Rédigé par l'équipe WebLex.


Le froid : un ennemi à apprivoiser

En tant qu’employeur, vous devez garantir la santé et la sécurité de vos collaborateurs dans toutes les situations, et ce malgré les conditions atmosphériques. Avant et pendant une vague de froid, vous devez prévoir des mesures de prévention, puis tenir compte des conditions climatiques pour organiser le travail de vos collaborateurs.

Lors de l’évaluation des risques des postes de travail, incluez les facteurs atmosphériques. Prenez en compte qu’une vague de froid impacte de manière importante les salariés travaillant à l’extérieur. Et faites évoluer les moyens de prévention en fonction des températures.

Notez qu’aucune température minimale n’impose la mise en place de prévention, de formation ou de protection particulière de vos collaborateurs. Seulement, une température convenable doit être maintenue dans tous les locaux de travail clos.

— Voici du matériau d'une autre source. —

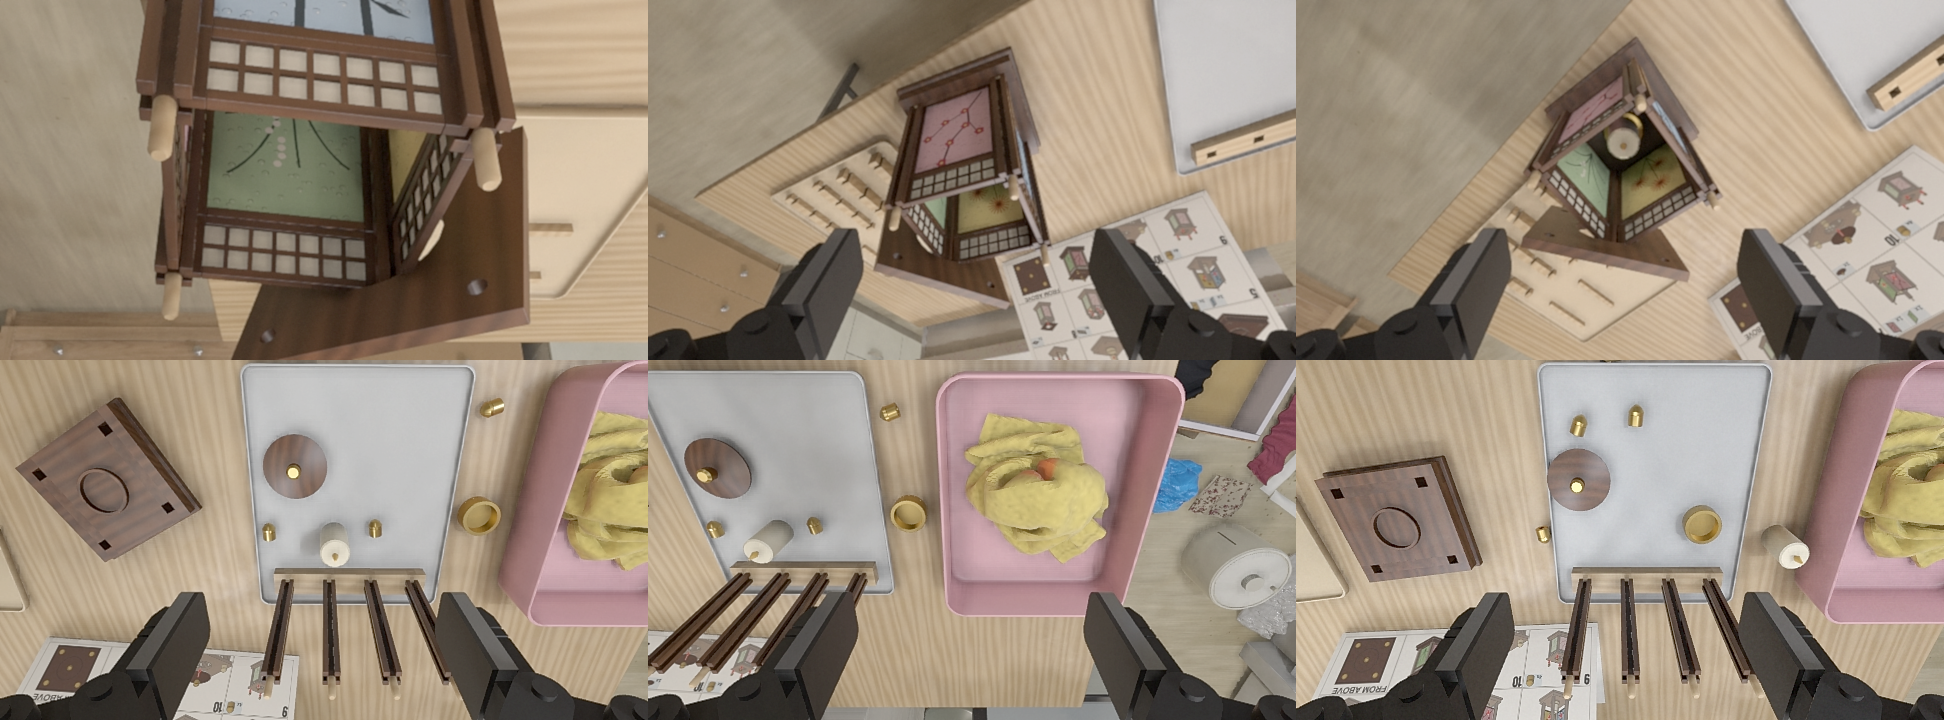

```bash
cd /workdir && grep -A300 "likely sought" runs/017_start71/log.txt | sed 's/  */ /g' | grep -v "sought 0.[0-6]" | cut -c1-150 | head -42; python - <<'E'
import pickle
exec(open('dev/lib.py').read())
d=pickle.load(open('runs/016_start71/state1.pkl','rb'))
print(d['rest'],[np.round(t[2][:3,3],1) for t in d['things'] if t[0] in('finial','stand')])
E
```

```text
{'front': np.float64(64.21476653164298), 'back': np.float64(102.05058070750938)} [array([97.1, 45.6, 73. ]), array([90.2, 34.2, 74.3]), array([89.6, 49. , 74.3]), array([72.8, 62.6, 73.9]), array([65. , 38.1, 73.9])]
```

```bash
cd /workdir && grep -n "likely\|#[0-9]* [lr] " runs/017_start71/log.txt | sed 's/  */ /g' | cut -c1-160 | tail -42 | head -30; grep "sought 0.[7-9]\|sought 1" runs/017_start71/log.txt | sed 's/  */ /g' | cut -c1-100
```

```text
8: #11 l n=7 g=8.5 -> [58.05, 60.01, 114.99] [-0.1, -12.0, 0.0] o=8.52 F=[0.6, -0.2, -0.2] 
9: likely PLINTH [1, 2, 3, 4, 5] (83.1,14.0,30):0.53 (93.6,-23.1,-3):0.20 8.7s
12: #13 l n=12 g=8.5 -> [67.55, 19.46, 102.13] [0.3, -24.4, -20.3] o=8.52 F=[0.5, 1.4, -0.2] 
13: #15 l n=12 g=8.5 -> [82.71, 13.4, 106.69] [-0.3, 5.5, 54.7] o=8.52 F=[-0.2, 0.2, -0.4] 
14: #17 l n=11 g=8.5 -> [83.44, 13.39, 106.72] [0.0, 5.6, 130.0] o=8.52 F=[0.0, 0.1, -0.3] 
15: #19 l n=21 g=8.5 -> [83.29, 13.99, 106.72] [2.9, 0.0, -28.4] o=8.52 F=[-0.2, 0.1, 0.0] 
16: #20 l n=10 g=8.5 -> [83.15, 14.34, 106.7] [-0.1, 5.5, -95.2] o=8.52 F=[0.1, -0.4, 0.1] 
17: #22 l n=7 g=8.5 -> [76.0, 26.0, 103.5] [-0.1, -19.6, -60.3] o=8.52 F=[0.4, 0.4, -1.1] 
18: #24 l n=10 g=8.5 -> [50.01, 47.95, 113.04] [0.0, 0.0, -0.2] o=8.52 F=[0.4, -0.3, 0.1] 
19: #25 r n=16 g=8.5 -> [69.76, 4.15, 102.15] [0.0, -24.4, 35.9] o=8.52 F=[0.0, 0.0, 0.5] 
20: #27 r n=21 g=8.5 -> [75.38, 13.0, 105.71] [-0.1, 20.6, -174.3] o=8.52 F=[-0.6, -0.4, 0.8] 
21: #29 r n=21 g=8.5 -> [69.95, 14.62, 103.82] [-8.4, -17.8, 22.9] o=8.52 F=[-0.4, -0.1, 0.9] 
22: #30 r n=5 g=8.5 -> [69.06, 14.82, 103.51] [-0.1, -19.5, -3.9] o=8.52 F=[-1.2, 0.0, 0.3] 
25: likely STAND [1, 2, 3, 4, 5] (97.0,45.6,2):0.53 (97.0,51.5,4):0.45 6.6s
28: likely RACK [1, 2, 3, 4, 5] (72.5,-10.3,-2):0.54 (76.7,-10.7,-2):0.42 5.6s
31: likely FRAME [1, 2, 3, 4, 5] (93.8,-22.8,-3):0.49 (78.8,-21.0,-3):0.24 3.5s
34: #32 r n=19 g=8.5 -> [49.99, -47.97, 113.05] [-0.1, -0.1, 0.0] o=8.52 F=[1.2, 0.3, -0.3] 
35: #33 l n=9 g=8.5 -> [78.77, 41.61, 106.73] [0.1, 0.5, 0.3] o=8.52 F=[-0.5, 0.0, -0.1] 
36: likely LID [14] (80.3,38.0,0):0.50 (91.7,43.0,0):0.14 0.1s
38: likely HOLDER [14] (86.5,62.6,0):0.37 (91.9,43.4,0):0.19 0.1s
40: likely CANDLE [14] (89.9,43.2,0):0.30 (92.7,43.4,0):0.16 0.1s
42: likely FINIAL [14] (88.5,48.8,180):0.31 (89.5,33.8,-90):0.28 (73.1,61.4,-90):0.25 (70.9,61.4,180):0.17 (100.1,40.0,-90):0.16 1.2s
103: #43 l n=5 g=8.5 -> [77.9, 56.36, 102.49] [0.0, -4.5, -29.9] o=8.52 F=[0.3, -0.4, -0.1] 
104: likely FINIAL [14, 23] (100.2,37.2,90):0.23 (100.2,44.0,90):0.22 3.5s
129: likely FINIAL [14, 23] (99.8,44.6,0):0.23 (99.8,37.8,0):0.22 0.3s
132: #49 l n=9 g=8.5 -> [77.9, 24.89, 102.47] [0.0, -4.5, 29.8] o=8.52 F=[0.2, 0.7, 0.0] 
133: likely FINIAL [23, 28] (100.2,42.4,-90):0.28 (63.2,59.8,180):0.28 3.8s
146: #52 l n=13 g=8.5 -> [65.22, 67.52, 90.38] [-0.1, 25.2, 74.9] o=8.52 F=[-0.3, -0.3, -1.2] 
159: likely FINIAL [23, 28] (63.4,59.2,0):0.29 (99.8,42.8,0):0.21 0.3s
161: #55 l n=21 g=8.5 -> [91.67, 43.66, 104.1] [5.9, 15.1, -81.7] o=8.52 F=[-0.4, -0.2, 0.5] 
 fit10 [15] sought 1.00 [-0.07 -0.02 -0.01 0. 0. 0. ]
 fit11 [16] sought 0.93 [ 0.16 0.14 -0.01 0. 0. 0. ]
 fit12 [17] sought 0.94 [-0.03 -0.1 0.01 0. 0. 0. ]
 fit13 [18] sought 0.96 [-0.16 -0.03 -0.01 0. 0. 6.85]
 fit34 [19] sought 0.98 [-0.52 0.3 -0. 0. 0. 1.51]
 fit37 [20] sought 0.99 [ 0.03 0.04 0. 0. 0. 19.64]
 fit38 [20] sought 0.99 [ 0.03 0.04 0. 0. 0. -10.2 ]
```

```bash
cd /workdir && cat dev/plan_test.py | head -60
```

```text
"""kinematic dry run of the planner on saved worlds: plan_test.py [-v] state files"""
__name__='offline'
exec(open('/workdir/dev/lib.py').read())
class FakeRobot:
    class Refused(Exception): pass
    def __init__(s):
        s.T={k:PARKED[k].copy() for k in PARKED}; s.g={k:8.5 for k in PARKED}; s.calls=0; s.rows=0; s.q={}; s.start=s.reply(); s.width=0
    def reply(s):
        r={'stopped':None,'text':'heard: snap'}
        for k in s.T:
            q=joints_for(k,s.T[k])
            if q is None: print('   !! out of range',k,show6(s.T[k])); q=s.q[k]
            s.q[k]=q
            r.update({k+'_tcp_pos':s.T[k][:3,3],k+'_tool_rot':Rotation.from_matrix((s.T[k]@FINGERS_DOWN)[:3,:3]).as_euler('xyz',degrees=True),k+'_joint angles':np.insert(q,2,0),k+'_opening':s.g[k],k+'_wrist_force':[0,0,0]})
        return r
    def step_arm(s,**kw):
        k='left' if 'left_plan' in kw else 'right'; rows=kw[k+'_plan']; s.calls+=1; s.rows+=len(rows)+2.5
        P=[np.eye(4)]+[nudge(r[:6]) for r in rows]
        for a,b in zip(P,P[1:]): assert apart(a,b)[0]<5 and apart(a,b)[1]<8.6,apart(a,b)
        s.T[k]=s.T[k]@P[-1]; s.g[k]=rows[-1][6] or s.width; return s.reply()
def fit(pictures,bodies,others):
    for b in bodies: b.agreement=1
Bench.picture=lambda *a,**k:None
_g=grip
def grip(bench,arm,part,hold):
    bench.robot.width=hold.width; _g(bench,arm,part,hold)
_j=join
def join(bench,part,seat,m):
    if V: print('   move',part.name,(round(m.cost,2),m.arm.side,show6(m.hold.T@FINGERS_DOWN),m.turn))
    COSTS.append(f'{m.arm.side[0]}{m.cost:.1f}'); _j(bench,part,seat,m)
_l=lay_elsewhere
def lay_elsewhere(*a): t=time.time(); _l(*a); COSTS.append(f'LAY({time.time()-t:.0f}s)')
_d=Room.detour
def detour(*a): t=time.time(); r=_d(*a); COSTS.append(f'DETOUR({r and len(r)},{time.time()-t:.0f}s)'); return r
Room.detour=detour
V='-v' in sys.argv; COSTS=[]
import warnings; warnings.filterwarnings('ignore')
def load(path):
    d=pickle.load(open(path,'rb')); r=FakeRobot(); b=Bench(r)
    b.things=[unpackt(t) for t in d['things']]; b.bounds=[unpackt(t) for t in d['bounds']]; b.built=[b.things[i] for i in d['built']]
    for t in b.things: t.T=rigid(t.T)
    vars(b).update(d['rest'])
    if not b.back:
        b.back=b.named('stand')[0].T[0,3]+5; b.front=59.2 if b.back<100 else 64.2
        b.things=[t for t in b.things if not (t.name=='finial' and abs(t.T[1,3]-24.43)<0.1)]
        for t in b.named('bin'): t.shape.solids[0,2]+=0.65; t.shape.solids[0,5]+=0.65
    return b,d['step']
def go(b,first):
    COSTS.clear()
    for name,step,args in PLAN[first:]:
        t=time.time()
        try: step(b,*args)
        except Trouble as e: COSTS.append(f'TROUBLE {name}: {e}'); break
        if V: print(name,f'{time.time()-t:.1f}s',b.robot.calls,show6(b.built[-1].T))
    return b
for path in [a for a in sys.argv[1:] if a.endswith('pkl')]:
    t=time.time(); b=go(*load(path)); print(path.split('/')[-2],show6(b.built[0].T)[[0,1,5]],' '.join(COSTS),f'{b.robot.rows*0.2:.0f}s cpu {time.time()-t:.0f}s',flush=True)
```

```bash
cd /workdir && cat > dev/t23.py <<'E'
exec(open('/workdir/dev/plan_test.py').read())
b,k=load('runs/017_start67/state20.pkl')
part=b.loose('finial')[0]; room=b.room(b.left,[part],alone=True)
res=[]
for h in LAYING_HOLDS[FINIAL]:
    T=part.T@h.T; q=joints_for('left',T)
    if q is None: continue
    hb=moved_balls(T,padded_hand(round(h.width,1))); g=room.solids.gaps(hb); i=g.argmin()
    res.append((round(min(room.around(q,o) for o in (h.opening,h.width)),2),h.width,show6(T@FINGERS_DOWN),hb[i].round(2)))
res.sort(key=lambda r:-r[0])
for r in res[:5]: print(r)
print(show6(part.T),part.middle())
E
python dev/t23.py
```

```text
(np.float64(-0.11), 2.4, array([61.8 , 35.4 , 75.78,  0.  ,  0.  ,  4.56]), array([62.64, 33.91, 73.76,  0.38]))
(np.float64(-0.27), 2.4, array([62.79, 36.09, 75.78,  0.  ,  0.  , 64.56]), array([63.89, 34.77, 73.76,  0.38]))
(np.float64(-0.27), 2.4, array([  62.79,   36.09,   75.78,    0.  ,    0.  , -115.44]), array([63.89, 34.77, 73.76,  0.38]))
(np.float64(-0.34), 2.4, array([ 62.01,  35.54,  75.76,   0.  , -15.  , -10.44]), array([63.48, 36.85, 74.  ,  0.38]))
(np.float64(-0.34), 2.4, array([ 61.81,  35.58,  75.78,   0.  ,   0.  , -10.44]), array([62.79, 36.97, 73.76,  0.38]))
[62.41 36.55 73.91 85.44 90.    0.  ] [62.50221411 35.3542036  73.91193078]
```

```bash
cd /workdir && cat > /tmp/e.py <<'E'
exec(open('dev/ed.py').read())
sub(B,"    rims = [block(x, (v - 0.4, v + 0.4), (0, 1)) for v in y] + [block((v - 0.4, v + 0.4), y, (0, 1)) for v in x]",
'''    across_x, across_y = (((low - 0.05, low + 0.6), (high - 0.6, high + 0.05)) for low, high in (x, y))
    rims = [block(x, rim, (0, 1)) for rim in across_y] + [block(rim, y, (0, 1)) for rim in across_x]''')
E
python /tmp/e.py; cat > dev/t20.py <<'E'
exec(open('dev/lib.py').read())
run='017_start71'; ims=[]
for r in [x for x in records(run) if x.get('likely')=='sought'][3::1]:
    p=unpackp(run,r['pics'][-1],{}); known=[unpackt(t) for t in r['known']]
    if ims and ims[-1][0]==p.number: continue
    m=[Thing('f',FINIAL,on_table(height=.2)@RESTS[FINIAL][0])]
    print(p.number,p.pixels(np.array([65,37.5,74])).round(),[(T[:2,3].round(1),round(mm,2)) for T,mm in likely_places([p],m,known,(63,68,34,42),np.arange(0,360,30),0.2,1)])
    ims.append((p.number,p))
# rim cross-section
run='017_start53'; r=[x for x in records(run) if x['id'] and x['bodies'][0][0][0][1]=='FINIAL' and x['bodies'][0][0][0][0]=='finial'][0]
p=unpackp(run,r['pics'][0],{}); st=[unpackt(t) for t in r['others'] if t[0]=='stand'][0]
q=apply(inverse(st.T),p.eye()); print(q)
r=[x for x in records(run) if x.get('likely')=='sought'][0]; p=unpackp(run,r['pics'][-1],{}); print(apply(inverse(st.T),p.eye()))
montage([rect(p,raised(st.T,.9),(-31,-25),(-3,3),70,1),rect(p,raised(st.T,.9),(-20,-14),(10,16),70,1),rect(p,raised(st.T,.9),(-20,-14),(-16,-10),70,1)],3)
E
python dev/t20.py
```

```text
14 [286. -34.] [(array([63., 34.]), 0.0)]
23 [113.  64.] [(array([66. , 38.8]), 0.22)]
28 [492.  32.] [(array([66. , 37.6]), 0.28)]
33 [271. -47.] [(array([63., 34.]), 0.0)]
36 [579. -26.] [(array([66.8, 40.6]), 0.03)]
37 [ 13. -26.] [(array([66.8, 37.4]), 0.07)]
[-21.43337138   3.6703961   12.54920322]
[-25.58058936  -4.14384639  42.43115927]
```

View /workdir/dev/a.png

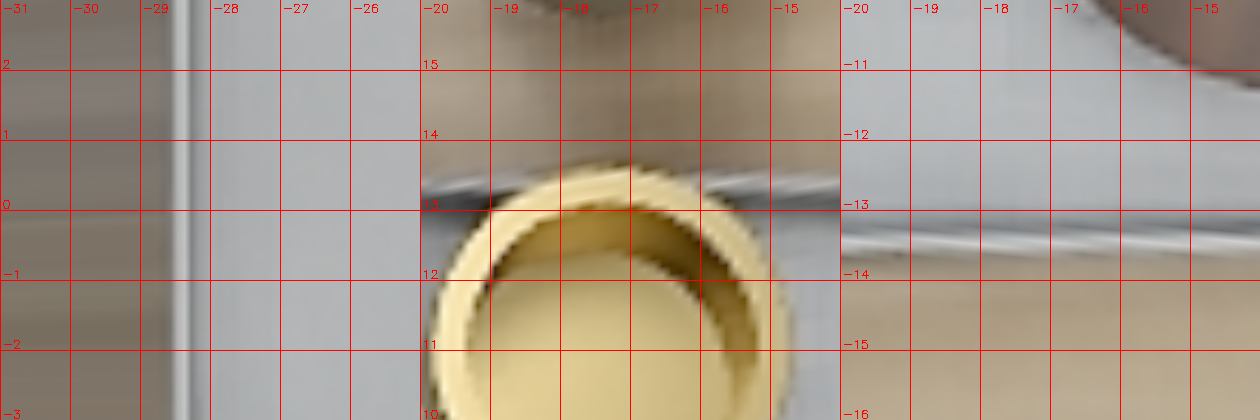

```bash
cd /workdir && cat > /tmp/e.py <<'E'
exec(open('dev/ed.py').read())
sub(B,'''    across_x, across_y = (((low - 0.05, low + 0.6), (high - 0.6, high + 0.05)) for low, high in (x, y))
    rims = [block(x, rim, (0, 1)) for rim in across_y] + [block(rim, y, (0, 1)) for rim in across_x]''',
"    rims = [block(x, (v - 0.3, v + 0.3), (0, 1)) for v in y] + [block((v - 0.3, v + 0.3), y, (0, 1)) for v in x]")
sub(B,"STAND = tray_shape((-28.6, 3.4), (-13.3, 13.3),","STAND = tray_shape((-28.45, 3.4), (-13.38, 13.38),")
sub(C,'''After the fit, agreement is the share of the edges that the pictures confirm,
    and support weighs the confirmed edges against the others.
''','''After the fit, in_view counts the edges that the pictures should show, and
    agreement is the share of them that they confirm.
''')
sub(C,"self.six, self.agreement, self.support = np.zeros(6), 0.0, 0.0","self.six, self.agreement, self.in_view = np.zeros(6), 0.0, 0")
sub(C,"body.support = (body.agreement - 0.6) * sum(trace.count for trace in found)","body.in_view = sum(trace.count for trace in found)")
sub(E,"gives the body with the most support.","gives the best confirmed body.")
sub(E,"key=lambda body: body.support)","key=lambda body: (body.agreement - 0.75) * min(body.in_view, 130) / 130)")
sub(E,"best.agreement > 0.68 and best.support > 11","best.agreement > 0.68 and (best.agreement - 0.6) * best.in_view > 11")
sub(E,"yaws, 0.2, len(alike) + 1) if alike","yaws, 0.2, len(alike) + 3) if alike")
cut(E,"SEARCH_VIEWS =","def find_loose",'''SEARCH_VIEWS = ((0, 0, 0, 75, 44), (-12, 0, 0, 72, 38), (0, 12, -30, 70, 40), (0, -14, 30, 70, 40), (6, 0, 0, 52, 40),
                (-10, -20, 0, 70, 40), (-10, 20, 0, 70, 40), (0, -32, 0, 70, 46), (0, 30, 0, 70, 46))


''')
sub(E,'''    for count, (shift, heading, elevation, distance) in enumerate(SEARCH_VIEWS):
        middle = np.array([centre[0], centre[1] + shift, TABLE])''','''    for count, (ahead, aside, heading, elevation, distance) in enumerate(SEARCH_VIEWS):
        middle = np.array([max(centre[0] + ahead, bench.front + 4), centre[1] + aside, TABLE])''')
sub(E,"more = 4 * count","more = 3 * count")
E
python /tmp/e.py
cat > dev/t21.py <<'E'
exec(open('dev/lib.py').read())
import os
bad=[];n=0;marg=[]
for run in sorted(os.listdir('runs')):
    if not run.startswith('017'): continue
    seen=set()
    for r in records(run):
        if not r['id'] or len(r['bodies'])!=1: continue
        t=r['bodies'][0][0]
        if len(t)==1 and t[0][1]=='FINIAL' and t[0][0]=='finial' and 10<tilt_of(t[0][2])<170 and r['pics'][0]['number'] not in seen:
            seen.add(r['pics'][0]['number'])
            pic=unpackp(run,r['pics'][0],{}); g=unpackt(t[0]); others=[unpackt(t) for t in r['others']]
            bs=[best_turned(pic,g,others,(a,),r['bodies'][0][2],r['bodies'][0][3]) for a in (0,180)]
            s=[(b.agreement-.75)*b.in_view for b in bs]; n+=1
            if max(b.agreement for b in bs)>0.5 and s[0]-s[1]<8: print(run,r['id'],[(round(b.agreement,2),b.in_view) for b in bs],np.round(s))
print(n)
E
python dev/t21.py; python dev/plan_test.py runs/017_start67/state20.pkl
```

Pendant la période hivernale, le chauffage devient obligatoire (dans les espaces de travail, de restauration, de médecine du travail, les locaux de repos etc.) !

Pour les salariés travaillant directement dans le froid, aménagez les postes de travail et les éléments de sécurité en fonction du climat. Prévoyez des pauses plus longues ou plus régulières dans un espace chauffé. N’hésitez pas à mettre des boissons chaudes à la disposition de chacun. Et enfin, équipez vos collaborateurs d’équipements de protection individuels adaptés aux conditions climatiques qui protègent du froid (des vêtements chauds, des gants…).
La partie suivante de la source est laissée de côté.